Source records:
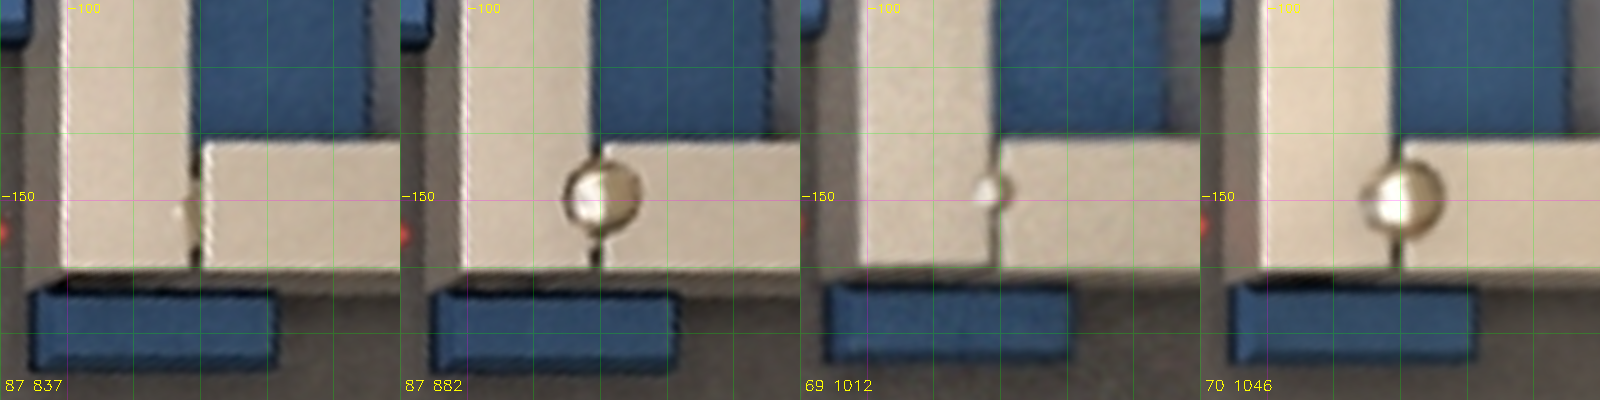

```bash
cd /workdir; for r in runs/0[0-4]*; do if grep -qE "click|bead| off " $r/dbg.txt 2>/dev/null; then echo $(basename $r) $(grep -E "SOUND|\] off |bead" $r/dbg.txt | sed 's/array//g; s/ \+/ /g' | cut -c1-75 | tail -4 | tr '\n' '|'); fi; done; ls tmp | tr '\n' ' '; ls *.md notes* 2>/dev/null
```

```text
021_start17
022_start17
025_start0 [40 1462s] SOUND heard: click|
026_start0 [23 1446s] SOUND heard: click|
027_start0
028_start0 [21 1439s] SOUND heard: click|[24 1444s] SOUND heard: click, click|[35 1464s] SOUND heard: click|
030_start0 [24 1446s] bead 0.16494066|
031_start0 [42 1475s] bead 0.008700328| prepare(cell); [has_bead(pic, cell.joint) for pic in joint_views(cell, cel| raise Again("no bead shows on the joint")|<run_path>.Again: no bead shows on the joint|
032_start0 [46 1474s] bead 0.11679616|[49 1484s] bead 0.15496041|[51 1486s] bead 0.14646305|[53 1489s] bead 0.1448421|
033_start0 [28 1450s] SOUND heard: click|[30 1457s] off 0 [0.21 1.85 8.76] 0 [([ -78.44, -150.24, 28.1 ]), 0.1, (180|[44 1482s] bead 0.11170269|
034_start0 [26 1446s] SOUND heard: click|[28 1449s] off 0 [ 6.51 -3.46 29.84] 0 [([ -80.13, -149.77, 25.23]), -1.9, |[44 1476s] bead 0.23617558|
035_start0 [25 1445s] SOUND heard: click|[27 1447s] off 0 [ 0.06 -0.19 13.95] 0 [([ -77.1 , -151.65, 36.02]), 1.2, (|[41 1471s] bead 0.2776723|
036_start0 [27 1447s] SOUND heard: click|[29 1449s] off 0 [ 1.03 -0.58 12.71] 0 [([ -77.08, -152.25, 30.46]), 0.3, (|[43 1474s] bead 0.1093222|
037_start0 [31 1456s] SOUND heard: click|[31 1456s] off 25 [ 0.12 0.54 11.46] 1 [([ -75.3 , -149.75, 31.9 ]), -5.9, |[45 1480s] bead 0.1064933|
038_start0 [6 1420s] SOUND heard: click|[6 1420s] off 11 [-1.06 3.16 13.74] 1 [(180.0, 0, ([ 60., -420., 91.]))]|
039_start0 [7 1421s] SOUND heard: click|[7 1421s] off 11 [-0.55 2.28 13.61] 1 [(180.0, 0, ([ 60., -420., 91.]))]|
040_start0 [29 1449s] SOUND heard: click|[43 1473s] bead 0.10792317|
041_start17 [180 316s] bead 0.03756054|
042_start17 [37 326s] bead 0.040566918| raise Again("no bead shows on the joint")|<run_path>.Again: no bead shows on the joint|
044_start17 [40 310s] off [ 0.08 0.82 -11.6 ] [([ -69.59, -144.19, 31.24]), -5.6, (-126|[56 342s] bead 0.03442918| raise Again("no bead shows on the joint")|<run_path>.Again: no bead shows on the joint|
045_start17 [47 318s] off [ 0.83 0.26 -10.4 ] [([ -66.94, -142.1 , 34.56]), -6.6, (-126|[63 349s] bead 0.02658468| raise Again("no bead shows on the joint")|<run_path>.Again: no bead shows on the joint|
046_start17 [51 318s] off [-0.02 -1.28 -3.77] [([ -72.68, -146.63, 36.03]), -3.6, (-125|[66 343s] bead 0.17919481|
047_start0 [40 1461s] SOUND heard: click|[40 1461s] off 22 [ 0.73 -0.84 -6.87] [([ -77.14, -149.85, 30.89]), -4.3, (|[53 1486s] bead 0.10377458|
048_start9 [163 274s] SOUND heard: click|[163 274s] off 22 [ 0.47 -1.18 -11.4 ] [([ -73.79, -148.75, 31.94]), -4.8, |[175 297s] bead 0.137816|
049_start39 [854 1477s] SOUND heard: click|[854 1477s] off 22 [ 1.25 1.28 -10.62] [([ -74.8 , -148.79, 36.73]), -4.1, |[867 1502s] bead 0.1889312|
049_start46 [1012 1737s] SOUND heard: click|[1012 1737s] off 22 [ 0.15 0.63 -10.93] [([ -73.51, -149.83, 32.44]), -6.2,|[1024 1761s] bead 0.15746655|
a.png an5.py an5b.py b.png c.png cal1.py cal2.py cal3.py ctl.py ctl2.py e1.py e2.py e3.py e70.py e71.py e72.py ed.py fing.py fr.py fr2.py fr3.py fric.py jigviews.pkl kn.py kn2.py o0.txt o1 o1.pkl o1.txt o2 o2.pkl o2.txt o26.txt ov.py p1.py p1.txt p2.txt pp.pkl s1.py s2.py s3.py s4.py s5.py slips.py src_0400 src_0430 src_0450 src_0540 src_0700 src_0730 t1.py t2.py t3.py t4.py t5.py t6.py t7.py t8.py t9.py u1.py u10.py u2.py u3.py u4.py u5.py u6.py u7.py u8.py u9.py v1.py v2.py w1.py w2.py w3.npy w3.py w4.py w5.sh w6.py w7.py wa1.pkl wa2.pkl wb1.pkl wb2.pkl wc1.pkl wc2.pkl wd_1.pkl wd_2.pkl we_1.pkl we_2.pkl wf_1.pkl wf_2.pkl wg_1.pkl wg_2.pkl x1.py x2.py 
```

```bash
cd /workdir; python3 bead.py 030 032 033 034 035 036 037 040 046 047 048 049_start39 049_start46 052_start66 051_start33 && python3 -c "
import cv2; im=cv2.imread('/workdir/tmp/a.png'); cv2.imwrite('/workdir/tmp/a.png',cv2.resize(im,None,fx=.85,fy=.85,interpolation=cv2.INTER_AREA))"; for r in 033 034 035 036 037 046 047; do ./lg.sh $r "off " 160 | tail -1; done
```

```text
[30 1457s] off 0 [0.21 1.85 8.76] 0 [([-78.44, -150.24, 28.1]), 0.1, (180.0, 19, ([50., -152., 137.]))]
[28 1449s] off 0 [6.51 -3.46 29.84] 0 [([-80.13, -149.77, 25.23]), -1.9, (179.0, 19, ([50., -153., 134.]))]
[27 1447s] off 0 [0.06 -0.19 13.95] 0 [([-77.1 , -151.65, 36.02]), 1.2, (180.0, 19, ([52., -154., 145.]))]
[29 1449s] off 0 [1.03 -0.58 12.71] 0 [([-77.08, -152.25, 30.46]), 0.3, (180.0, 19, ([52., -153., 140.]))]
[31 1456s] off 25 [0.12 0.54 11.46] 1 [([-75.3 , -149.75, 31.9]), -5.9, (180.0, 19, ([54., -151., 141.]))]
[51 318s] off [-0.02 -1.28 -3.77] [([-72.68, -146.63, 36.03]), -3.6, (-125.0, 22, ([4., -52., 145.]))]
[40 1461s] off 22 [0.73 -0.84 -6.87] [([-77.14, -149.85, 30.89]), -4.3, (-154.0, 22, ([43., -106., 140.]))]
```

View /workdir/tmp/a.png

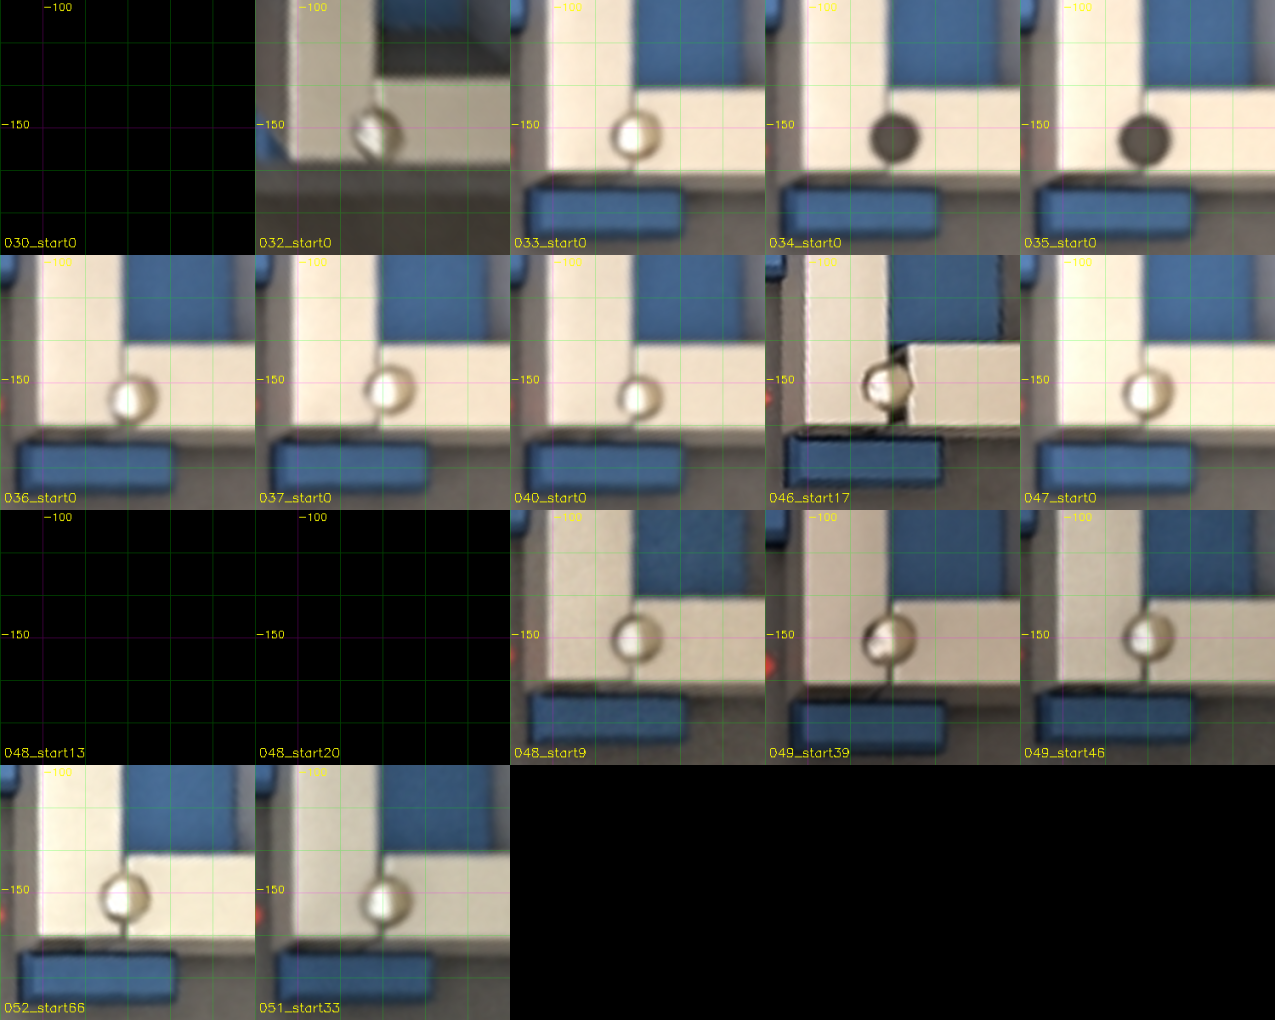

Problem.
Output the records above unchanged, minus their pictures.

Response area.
```bash
cd /workdir; for r in runs/0[0-4]*; do if grep -qE "click|bead| off " $r/dbg.txt 2>/dev/null; then echo $(basename $r) $(grep -E "SOUND|\] off |bead" $r/dbg.txt | sed 's/array//g; s/ \+/ /g' | cut -c1-75 | tail -4 | tr '\n' '|'); fi; done; ls tmp | tr '\n' ' '; ls *.md notes* 2>/dev/null
```

```text
021_start17
022_start17
025_start0 [40 1462s] SOUND heard: click|
026_start0 [23 1446s] SOUND heard: click|
027_start0
028_start0 [21 1439s] SOUND heard: click|[24 1444s] SOUND heard: click, click|[35 1464s] SOUND heard: click|
030_start0 [24 1446s] bead 0.16494066|
031_start0 [42 1475s] bead 0.008700328| prepare(cell); [has_bead(pic, cell.joint) for pic in joint_views(cell, cel| raise Again("no bead shows on the joint")|<run_path>.Again: no bead shows on the joint|
032_start0 [46 1474s] bead 0.11679616|[49 1484s] bead 0.15496041|[51 1486s] bead 0.14646305|[53 1489s] bead 0.1448421|
033_start0 [28 1450s] SOUND heard: click|[30 1457s] off 0 [0.21 1.85 8.76] 0 [([ -78.44, -150.24, 28.1 ]), 0.1, (180|[44 1482s] bead 0.11170269|
034_start0 [26 1446s] SOUND heard: click|[28 1449s] off 0 [ 6.51 -3.46 29.84] 0 [([ -80.13, -149.77, 25.23]), -1.9, |[44 1476s] bead 0.23617558|
035_start0 [25 1445s] SOUND heard: click|[27 1447s] off 0 [ 0.06 -0.19 13.95] 0 [([ -77.1 , -151.65, 36.02]), 1.2, (|[41 1471s] bead 0.2776723|
036_start0 [27 1447s] SOUND heard: click|[29 1449s] off 0 [ 1.03 -0.58 12.71] 0 [([ -77.08, -152.25, 30.46]), 0.3, (|[43 1474s] bead 0.1093222|
037_start0 [31 1456s] SOUND heard: click|[31 1456s] off 25 [ 0.12 0.54 11.46] 1 [([ -75.3 , -149.75, 31.9 ]), -5.9, |[45 1480s] bead 0.1064933|
038_start0 [6 1420s] SOUND heard: click|[6 1420s] off 11 [-1.06 3.16 13.74] 1 [(180.0, 0, ([ 60., -420., 91.]))]|
039_start0 [7 1421s] SOUND heard: click|[7 1421s] off 11 [-0.55 2.28 13.61] 1 [(180.0, 0, ([ 60., -420., 91.]))]|
040_start0 [29 1449s] SOUND heard: click|[43 1473s] bead 0.10792317|
041_start17 [180 316s] bead 0.03756054|
042_start17 [37 326s] bead 0.040566918| raise Again("no bead shows on the joint")|<run_path>.Again: no bead shows on the joint|
044_start17 [40 310s] off [ 0.08 0.82 -11.6 ] [([ -69.59, -144.19, 31.24]), -5.6, (-126|[56 342s] bead 0.03442918| raise Again("no bead shows on the joint")|<run_path>.Again: no bead shows on the joint|
045_start17 [47 318s] off [ 0.83 0.26 -10.4 ] [([ -66.94, -142.1 , 34.56]), -6.6, (-126|[63 349s] bead 0.02658468| raise Again("no bead shows on the joint")|<run_path>.Again: no bead shows on the joint|
046_start17 [51 318s] off [-0.02 -1.28 -3.77] [([ -72.68, -146.63, 36.03]), -3.6, (-125|[66 343s] bead 0.17919481|
047_start0 [40 1461s] SOUND heard: click|[40 1461s] off 22 [ 0.73 -0.84 -6.87] [([ -77.14, -149.85, 30.89]), -4.3, (|[53 1486s] bead 0.10377458|
048_start9 [163 274s] SOUND heard: click|[163 274s] off 22 [ 0.47 -1.18 -11.4 ] [([ -73.79, -148.75, 31.94]), -4.8, |[175 297s] bead 0.137816|
049_start39 [854 1477s] SOUND heard: click|[854 1477s] off 22 [ 1.25 1.28 -10.62] [([ -74.8 , -148.79, 36.73]), -4.1, |[867 1502s] bead 0.1889312|
049_start46 [1012 1737s] SOUND heard: click|[1012 1737s] off 22 [ 0.15 0.63 -10.93] [([ -73.51, -149.83, 32.44]), -6.2,|[1024 1761s] bead 0.15746655|
a.png an5.py an5b.py b.png c.png cal1.py cal2.py cal3.py ctl.py ctl2.py e1.py e2.py e3.py e70.py e71.py e72.py ed.py fing.py fr.py fr2.py fr3.py fric.py jigviews.pkl kn.py kn2.py o0.txt o1 o1.pkl o1.txt o2 o2.pkl o2.txt o26.txt ov.py p1.py p1.txt p2.txt pp.pkl s1.py s2.py s3.py s4.py s5.py slips.py src_0400 src_0430 src_0450 src_0540 src_0700 src_0730 t1.py t2.py t3.py t4.py t5.py t6.py t7.py t8.py t9.py u1.py u10.py u2.py u3.py u4.py u5.py u6.py u7.py u8.py u9.py v1.py v2.py w1.py w2.py w3.npy w3.py w4.py w5.sh w6.py w7.py wa1.pkl wa2.pkl wb1.pkl wb2.pkl wc1.pkl wc2.pkl wd_1.pkl wd_2.pkl we_1.pkl we_2.pkl wf_1.pkl wf_2.pkl wg_1.pkl wg_2.pkl x1.py x2.py 
```

```bash
cd /workdir; python3 bead.py 030 032 033 034 035 036 037 040 046 047 048 049_start39 049_start46 052_start66 051_start33 && python3 -c "
import cv2; im=cv2.imread('/workdir/tmp/a.png'); cv2.imwrite('/workdir/tmp/a.png',cv2.resize(im,None,fx=.85,fy=.85,interpolation=cv2.INTER_AREA))"; for r in 033 034 035 036 037 046 047; do ./lg.sh $r "off " 160 | tail -1; done
```

```text
[30 1457s] off 0 [0.21 1.85 8.76] 0 [([-78.44, -150.24, 28.1]), 0.1, (180.0, 19, ([50., -152., 137.]))]
[28 1449s] off 0 [6.51 -3.46 29.84] 0 [([-80.13, -149.77, 25.23]), -1.9, (179.0, 19, ([50., -153., 134.]))]
[27 1447s] off 0 [0.06 -0.19 13.95] 0 [([-77.1 , -151.65, 36.02]), 1.2, (180.0, 19, ([52., -154., 145.]))]
[29 1449s] off 0 [1.03 -0.58 12.71] 0 [([-77.08, -152.25, 30.46]), 0.3, (180.0, 19, ([52., -153., 140.]))]
[31 1456s] off 25 [0.12 0.54 11.46] 1 [([-75.3 , -149.75, 31.9]), -5.9, (180.0, 19, ([54., -151., 141.]))]
[51 318s] off [-0.02 -1.28 -3.77] [([-72.68, -146.63, 36.03]), -3.6, (-125.0, 22, ([4., -52., 145.]))]
[40 1461s] off 22 [0.73 -0.84 -6.87] [([-77.14, -149.85, 30.89]), -4.3, (-154.0, 22, ([43., -106., 140.]))]
```

View /workdir/tmp/a.png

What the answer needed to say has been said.